10/17/2025
👇🏼❤️🌎🫂✨
I confuse people. I have a happy personality but carry a sad soul. I'm bold yet painfully shy. I love with all my heart, but at times, I feel completely detached.
I'm healing while still hurting. I'm fiercely dedicated to growth, yet I catch myself in cycles of self-sabotage. I'm a mix of contradictions, trying to make sense of it all. More than anything, I'm searching for peace amidst the chaos of who I am.
Some days, I wake up ready to conquer the world, filled with energy and optimism. Other days, I struggle just to face myself in the mirror. There are moments when I radiate confidence, when laughter spills out of me so effortlessly that people assume I have everything figured out. But behind that laughter, there’s a quiet ache — a whisper of sadness that never quite fades. It’s not that I’m unhappy, but there’s a constant tug-of-war inside me between who I am and who I want to be.

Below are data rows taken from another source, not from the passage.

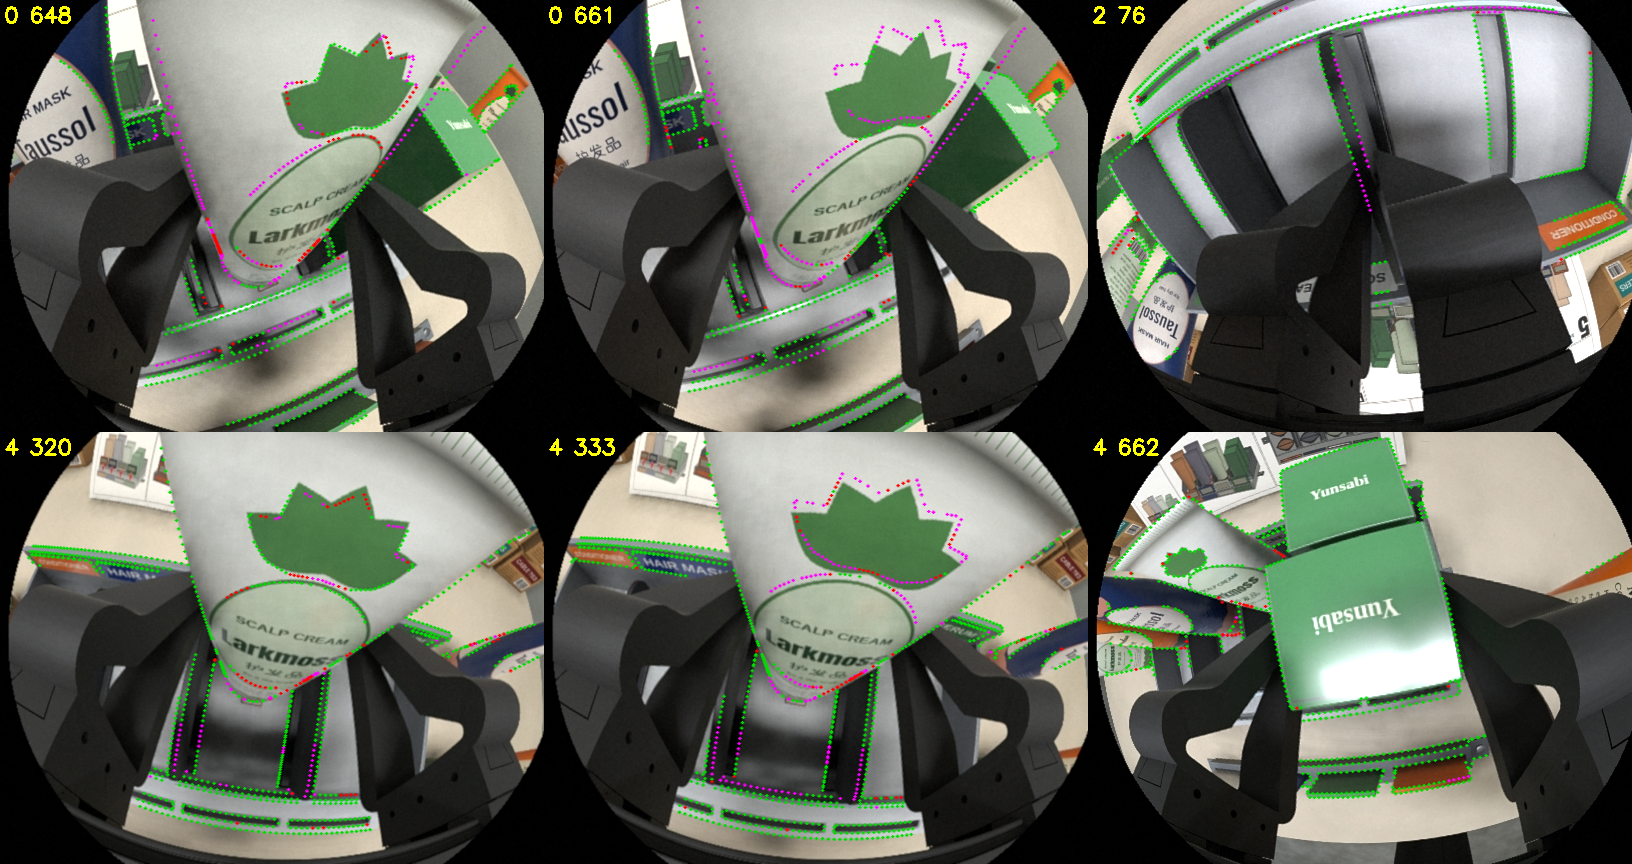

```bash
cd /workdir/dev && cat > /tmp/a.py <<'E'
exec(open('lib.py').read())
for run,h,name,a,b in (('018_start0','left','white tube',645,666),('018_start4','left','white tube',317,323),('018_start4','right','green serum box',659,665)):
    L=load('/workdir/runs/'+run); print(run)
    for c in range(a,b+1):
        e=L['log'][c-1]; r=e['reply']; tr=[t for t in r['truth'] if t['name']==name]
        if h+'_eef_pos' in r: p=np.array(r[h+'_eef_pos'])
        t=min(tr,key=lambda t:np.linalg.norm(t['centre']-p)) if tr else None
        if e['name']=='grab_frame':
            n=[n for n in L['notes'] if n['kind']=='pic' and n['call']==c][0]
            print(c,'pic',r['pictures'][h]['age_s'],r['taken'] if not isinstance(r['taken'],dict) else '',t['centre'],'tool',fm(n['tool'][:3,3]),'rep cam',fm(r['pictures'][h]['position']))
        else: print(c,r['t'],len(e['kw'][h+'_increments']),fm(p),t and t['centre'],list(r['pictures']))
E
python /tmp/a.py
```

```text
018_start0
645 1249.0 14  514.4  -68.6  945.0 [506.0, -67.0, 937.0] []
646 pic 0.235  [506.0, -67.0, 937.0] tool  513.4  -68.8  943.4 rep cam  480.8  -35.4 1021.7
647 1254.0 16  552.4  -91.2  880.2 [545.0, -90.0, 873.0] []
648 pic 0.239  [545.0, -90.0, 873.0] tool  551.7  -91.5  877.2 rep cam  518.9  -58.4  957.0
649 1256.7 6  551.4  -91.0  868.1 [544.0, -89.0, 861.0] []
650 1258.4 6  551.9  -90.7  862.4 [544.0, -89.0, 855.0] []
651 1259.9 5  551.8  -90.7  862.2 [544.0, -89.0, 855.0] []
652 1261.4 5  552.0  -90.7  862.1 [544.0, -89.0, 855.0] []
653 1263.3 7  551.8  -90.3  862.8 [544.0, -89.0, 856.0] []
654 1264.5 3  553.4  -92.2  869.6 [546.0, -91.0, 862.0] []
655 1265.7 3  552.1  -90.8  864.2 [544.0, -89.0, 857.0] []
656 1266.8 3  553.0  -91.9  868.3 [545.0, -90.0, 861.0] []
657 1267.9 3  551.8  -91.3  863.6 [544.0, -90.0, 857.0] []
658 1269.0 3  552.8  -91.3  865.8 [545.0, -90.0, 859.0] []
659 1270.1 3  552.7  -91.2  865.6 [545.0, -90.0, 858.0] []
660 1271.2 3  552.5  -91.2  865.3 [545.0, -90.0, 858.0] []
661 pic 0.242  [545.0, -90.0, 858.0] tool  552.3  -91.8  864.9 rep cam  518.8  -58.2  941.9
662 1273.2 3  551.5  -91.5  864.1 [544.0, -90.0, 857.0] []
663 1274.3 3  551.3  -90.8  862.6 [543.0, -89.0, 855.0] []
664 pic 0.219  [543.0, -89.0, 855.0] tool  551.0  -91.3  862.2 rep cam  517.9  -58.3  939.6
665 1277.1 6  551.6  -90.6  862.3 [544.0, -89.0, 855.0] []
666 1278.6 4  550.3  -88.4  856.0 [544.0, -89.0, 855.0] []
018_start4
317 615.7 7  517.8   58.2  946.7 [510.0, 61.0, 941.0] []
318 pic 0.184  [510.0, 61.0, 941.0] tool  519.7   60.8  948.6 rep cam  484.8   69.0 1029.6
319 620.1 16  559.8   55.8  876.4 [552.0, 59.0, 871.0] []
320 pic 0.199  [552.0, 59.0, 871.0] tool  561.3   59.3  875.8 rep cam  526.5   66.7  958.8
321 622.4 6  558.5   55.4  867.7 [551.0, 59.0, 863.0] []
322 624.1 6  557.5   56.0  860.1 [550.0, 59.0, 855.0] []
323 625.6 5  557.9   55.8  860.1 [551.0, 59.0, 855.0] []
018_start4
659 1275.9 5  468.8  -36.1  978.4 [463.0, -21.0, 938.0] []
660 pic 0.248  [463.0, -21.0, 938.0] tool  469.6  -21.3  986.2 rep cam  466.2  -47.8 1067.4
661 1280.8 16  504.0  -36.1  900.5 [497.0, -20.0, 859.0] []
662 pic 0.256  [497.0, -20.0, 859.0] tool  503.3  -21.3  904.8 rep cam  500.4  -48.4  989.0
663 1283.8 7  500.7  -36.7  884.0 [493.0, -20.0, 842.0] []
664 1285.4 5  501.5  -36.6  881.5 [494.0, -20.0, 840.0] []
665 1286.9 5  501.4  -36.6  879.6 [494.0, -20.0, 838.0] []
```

I crave deep connections, yet I push people away when they get too close. I long to be understood, yet I speak in metaphors and half-truths, afraid that if someone truly saw me, they might not like what they find. I pretend to be strong because I’ve learned that vulnerability can be mistaken for weakness, but sometimes I just want to be held without having to explain why I’m falling apart.
I’m learning that healing isn’t a straight path — it’s messy, unpredictable, and often painful. I’m learning to forgive myself for the times I didn’t know better, for the mistakes that still echo in my mind. I’m learning that it’s okay to be both light and dark, soft and strong, broken and whole.
Maybe I don’t have to make sense to anyone else. Maybe being a contradiction isn’t something to fix, but something to embrace. I’m slowly realizing that my complexity is what makes me human. I’m not one thing or another — I’m everything all at once. And in this beautiful, confusing chaos, I’m learning to love myself as I am — not in spite of my contradictions, but because of them.